You can attack the idea of marriage and family from different points of view. You can do it from the point of st. Augustin, as I did with the posting of faith, hope and love. You can do it in a Platonic view, as I did in my writings on the dialogue Meno, or you can do it in an existentialistic view. That is Kierkegaard.
Kierkegaard was a little special, because he never really married. He had this life long infatuation with this beautiful girl Regine. In a very Goethiean way, that is artistically in love with someone he could not get, he saw love and marriage as an ideal that was unattainable.
But, at the other hand, the attainableness is different in real life. I mean, we have to be married and get kids, right.
Kierkegaard is really the psychological Christian philosopher.

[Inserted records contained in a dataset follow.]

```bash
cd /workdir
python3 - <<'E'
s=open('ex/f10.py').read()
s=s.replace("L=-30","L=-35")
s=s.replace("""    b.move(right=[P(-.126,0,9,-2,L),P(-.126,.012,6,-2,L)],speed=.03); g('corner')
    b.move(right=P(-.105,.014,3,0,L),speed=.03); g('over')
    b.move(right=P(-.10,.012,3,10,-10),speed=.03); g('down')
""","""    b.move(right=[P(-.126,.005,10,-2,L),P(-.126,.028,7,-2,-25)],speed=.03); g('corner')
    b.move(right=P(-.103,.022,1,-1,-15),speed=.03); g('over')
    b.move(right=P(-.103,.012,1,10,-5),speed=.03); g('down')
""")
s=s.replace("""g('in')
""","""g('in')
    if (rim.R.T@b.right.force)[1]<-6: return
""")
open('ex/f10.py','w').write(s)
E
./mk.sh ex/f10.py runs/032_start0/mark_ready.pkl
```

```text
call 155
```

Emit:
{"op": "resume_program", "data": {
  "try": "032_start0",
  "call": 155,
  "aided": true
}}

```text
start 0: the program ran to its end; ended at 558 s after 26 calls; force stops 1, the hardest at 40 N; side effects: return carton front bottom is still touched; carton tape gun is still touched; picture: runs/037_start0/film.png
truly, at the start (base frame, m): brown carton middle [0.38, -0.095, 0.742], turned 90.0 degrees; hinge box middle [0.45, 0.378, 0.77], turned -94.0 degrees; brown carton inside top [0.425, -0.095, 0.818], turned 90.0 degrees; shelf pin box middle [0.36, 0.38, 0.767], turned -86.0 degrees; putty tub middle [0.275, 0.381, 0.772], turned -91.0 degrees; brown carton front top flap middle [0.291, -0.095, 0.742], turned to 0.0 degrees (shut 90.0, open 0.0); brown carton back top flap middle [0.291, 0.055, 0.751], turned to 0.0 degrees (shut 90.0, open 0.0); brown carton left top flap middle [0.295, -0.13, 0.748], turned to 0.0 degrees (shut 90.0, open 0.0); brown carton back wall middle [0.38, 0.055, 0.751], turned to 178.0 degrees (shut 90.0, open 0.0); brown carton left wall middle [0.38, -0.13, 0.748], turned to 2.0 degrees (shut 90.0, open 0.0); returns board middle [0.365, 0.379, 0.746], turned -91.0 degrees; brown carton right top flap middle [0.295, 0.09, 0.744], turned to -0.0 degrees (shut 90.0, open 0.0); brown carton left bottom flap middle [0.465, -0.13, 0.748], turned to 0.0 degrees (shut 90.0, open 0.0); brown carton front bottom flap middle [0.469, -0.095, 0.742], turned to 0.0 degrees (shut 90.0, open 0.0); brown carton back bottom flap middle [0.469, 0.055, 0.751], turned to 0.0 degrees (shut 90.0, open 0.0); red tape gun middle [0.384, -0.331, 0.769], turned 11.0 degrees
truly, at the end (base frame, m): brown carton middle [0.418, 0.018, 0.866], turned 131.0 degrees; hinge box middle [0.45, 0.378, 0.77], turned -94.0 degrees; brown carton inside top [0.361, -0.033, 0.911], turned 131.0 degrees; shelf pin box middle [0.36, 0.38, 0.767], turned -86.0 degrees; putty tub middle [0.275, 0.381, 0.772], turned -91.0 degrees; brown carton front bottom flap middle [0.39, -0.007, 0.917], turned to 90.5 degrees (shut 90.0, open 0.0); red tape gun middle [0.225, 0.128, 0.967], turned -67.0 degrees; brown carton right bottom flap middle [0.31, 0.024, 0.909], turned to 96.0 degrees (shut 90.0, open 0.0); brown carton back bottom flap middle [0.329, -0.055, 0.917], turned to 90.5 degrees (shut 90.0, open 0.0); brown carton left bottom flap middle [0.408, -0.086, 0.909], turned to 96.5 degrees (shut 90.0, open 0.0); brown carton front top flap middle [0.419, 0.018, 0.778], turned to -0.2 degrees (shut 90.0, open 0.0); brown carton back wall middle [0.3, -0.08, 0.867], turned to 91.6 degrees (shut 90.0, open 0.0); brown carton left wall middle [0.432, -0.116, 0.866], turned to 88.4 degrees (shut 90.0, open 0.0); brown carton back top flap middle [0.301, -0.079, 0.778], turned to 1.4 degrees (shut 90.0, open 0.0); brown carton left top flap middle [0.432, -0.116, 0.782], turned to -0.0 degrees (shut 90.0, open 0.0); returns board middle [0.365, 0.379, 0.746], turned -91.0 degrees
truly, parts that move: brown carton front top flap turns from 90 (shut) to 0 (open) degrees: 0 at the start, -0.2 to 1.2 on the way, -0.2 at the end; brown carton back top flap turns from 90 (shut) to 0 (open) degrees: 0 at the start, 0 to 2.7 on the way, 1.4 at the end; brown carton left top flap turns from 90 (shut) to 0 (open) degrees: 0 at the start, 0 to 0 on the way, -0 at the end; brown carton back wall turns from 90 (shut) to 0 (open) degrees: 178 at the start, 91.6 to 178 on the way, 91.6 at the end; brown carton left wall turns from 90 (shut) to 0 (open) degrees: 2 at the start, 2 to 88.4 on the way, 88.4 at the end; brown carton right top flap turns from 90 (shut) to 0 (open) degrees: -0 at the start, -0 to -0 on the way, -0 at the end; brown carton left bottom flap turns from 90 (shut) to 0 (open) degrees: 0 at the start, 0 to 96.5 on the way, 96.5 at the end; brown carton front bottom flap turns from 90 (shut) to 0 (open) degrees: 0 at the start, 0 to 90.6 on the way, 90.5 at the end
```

He talks about angst and focuses a lot on the inner mechanisms of the soul.
This is good in a modern world, because psychology is all over. But I also think, that this is really the problem of the modern world. We listen too much to psychology, and too little to philosophy. Kierkegaard is a bridge in this regard.
Basically he aims, as all theologians, for love. But opposed to psychologists, he believes that there is a G-d beneath the equation. So, all he sees in his analysis of the mind is always with the aim of reaching spiritual fulfillment.
One of the principles that really made sense to me, reading Kierkegaard, was his ideas of barriers. A lot of us are living in shells. These shells are due to mistreatment, and are really scars. If we grow up in a very harsh environment, as we do here in Scandinavia, we get calloused and retract into ourselves. This leaves us egoistic and uncaring.
This coldness we give on to our children, and we end up in a cycle of harshness and toughness.
This may be good in war, but in family matters it is not good. This is why we need to be open.
Openess is an ability to live without our psychological defenses up all the time. But, then again, to be open in a family, you also need to be careful with your wife. Because how can she remain open, if you do not respect her?
This leads to idea of respect as a ground virtue of marriage. As Løgstrup also say; we carry each other. If I choose to step aside and do my own thing, my wife will fall. If she and I choose to carry each other, sacrifice ourselves in the process, helping each other, work as one, then life will work in the end.
It is, in a Scandinavian perspective at least, an eternal fight for sustenance and joy. A difficult thing i a cold country, but what we have to do nonetheless. The salvation here lies in sacrifice for your loved ones. Carry your kids and your wife on your broad shoulders. Shelter them when the rain comes, and build a safe house for them to life in, and then you may call yourself a man.
G-d bless the wisdom of Kierkegaard.